Imagine it’s the dead of winter. You’re driving on a lonely, snow-covered road in the mountains, when disaster strikes. A deer scampers in front of your car, and you slam into it. Under a new California law, if you’re enterprising enough, you can take that animal home, butcher it into free-range meat, and have venison for the rest of the year.
Otherwise known as the roadkill bill, the new Wildlife Traffic Safety Act, signed into law by Governor Gavin Newsom last week, sets California on the path to legally eating thousands of pounds of wild game that’s left on roads every year.

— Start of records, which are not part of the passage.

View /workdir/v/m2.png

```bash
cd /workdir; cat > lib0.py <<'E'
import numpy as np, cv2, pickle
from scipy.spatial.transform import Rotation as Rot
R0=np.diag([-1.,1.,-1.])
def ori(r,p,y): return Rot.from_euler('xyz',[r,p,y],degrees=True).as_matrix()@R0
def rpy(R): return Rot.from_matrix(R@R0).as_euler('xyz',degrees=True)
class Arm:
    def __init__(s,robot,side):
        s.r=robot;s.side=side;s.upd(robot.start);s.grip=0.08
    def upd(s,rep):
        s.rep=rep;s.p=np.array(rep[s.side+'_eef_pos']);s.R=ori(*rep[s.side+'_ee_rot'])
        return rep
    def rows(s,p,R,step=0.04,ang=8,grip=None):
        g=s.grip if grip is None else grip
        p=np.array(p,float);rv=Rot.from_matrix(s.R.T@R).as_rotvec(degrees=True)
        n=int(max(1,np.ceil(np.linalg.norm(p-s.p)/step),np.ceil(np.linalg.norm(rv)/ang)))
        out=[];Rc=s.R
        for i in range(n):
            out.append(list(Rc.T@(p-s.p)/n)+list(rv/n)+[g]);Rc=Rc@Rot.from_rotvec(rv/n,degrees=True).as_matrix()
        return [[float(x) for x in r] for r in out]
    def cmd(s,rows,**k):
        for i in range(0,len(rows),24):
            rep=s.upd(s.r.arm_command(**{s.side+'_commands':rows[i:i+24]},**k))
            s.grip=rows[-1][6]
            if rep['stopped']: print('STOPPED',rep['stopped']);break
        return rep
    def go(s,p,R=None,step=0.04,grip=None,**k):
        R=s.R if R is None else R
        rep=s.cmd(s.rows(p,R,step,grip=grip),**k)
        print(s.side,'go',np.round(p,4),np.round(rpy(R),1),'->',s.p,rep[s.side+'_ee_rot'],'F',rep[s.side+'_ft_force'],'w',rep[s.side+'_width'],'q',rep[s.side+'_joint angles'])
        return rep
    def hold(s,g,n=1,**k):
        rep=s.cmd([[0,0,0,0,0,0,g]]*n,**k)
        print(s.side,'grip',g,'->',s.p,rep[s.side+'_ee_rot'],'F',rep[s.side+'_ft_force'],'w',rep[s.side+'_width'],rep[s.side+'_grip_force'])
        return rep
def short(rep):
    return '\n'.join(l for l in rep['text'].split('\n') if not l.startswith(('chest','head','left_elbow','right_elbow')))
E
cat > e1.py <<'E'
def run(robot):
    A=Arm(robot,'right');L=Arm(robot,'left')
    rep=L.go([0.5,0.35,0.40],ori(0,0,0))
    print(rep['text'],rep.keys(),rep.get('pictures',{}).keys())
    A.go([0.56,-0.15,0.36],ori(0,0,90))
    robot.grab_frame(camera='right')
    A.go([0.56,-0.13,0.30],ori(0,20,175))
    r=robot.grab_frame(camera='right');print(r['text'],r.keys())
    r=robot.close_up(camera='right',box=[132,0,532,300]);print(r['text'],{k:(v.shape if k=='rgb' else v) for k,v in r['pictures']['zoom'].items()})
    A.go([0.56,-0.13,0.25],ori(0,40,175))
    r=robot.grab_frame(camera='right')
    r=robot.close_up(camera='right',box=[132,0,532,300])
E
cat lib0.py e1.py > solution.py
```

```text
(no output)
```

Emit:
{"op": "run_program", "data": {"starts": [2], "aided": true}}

The act establishes three, to-be-determined pilot regions where motorists will be allowed to “salvage” meat from animals accidentally killed in vehicle collisions—deer, elk, pronghorn antelope, and wild pigs.
Drivers and passers-by will use an app, developed by the state’s fish and game commission, to report accidental collisions. If the animal is dead, the motorist would automatically receive a salvage permit. If the animal is alive and injured, state authorities will be called in; if they decide to kill the animal, then it can be turned over to the public. Currently, it’s illegal for anyone except state agents to collect roadkill.
State senator Bob Archuleta, who represents a district in Los Angeles and Orange counties, proposed the program as a pilot, set to run until 2029. If it’s successful, he hopes to expand it statewide, according to The Orange County Register.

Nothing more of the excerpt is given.